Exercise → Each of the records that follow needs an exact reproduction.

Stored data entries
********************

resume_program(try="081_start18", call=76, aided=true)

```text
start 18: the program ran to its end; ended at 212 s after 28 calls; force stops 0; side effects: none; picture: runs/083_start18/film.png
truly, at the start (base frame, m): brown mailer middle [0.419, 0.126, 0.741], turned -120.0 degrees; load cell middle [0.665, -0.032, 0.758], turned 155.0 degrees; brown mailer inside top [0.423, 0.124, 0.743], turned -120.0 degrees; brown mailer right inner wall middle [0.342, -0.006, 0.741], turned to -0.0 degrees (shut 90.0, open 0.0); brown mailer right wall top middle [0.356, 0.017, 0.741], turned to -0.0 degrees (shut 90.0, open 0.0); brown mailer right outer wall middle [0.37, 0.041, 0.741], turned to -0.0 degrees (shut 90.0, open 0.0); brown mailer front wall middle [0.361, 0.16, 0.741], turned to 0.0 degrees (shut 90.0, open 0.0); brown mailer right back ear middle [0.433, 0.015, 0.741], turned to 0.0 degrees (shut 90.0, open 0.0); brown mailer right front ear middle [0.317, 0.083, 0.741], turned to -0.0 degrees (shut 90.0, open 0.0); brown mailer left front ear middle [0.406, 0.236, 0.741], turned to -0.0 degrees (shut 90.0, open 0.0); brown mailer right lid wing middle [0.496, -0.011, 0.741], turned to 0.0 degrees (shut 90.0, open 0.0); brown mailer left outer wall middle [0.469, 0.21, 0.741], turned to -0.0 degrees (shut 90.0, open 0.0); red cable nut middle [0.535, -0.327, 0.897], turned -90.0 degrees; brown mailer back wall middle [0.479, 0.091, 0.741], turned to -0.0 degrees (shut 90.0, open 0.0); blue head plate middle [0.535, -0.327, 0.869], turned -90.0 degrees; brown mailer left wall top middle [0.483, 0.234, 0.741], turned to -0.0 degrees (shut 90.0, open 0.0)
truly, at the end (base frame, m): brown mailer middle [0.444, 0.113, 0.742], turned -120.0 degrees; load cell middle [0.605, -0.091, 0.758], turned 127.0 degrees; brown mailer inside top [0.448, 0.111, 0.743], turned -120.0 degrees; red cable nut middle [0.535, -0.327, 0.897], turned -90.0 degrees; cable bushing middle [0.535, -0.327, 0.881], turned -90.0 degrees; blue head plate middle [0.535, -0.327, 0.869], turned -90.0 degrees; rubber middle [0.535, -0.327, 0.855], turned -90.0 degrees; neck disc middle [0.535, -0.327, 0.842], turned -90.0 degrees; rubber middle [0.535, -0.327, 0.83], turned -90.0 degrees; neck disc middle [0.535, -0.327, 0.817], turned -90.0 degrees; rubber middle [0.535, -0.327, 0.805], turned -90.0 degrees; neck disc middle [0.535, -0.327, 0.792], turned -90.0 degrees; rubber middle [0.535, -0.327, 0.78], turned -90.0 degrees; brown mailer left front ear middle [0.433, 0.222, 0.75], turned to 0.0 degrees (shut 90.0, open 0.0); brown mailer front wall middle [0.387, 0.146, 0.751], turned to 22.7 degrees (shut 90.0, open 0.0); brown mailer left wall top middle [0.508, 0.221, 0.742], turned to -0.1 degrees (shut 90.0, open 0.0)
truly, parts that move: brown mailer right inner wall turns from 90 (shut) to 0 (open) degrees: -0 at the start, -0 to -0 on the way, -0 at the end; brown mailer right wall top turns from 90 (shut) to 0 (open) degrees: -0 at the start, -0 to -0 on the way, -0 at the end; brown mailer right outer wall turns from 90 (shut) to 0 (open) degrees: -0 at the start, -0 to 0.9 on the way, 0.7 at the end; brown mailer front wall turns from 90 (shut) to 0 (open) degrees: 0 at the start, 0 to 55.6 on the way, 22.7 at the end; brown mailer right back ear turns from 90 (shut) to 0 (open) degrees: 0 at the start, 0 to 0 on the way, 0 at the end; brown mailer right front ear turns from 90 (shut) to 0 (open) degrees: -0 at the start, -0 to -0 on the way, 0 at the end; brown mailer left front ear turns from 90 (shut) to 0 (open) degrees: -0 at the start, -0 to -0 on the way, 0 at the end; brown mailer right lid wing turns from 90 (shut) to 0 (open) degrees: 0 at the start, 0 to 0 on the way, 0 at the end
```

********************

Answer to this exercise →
resume_program(try="081_start18", call=76, aided=true)

```text
start 18: the program ran to its end; ended at 212 s after 28 calls; force stops 0; side effects: none; picture: runs/083_start18/film.png
truly, at the start (base frame, m): brown mailer middle [0.419, 0.126, 0.741], turned -120.0 degrees; load cell middle [0.665, -0.032, 0.758], turned 155.0 degrees; brown mailer inside top [0.423, 0.124, 0.743], turned -120.0 degrees; brown mailer right inner wall middle [0.342, -0.006, 0.741], turned to -0.0 degrees (shut 90.0, open 0.0); brown mailer right wall top middle [0.356, 0.017, 0.741], turned to -0.0 degrees (shut 90.0, open 0.0); brown mailer right outer wall middle [0.37, 0.041, 0.741], turned to -0.0 degrees (shut 90.0, open 0.0); brown mailer front wall middle [0.361, 0.16, 0.741], turned to 0.0 degrees (shut 90.0, open 0.0); brown mailer right back ear middle [0.433, 0.015, 0.741], turned to 0.0 degrees (shut 90.0, open 0.0); brown mailer right front ear middle [0.317, 0.083, 0.741], turned to -0.0 degrees (shut 90.0, open 0.0); brown mailer left front ear middle [0.406, 0.236, 0.741], turned to -0.0 degrees (shut 90.0, open 0.0); brown mailer right lid wing middle [0.496, -0.011, 0.741], turned to 0.0 degrees (shut 90.0, open 0.0); brown mailer left outer wall middle [0.469, 0.21, 0.741], turned to -0.0 degrees (shut 90.0, open 0.0); red cable nut middle [0.535, -0.327, 0.897], turned -90.0 degrees; brown mailer back wall middle [0.479, 0.091, 0.741], turned to -0.0 degrees (shut 90.0, open 0.0); blue head plate middle [0.535, -0.327, 0.869], turned -90.0 degrees; brown mailer left wall top middle [0.483, 0.234, 0.741], turned to -0.0 degrees (shut 90.0, open 0.0)
truly, at the end (base frame, m): brown mailer middle [0.444, 0.113, 0.742], turned -120.0 degrees; load cell middle [0.605, -0.091, 0.758], turned 127.0 degrees; brown mailer inside top [0.448, 0.111, 0.743], turned -120.0 degrees; red cable nut middle [0.535, -0.327, 0.897], turned -90.0 degrees; cable bushing middle [0.535, -0.327, 0.881], turned -90.0 degrees; blue head plate middle [0.535, -0.327, 0.869], turned -90.0 degrees; rubber middle [0.535, -0.327, 0.855], turned -90.0 degrees; neck disc middle [0.535, -0.327, 0.842], turned -90.0 degrees; rubber middle [0.535, -0.327, 0.83], turned -90.0 degrees; neck disc middle [0.535, -0.327, 0.817], turned -90.0 degrees; rubber middle [0.535, -0.327, 0.805], turned -90.0 degrees; neck disc middle [0.535, -0.327, 0.792], turned -90.0 degrees; rubber middle [0.535, -0.327, 0.78], turned -90.0 degrees; brown mailer left front ear middle [0.433, 0.222, 0.75], turned to 0.0 degrees (shut 90.0, open 0.0); brown mailer front wall middle [0.387, 0.146, 0.751], turned to 22.7 degrees (shut 90.0, open 0.0); brown mailer left wall top middle [0.508, 0.221, 0.742], turned to -0.1 degrees (shut 90.0, open 0.0)
truly, parts that move: brown mailer right inner wall turns from 90 (shut) to 0 (open) degrees: -0 at the start, -0 to -0 on the way, -0 at the end; brown mailer right wall top turns from 90 (shut) to 0 (open) degrees: -0 at the start, -0 to -0 on the way, -0 at the end; brown mailer right outer wall turns from 90 (shut) to 0 (open) degrees: -0 at the start, -0 to 0.9 on the way, 0.7 at the end; brown mailer front wall turns from 90 (shut) to 0 (open) degrees: 0 at the start, 0 to 55.6 on the way, 22.7 at the end; brown mailer right back ear turns from 90 (shut) to 0 (open) degrees: 0 at the start, 0 to 0 on the way, 0 at the end; brown mailer right front ear turns from 90 (shut) to 0 (open) degrees: -0 at the start, -0 to -0 on the way, 0 at the end; brown mailer left front ear turns from 90 (shut) to 0 (open) degrees: -0 at the start, -0 to -0 on the way, 0 at the end; brown mailer right lid wing turns from 90 (shut) to 0 (open) degrees: 0 at the start, 0 to 0 on the way, 0 at the end
```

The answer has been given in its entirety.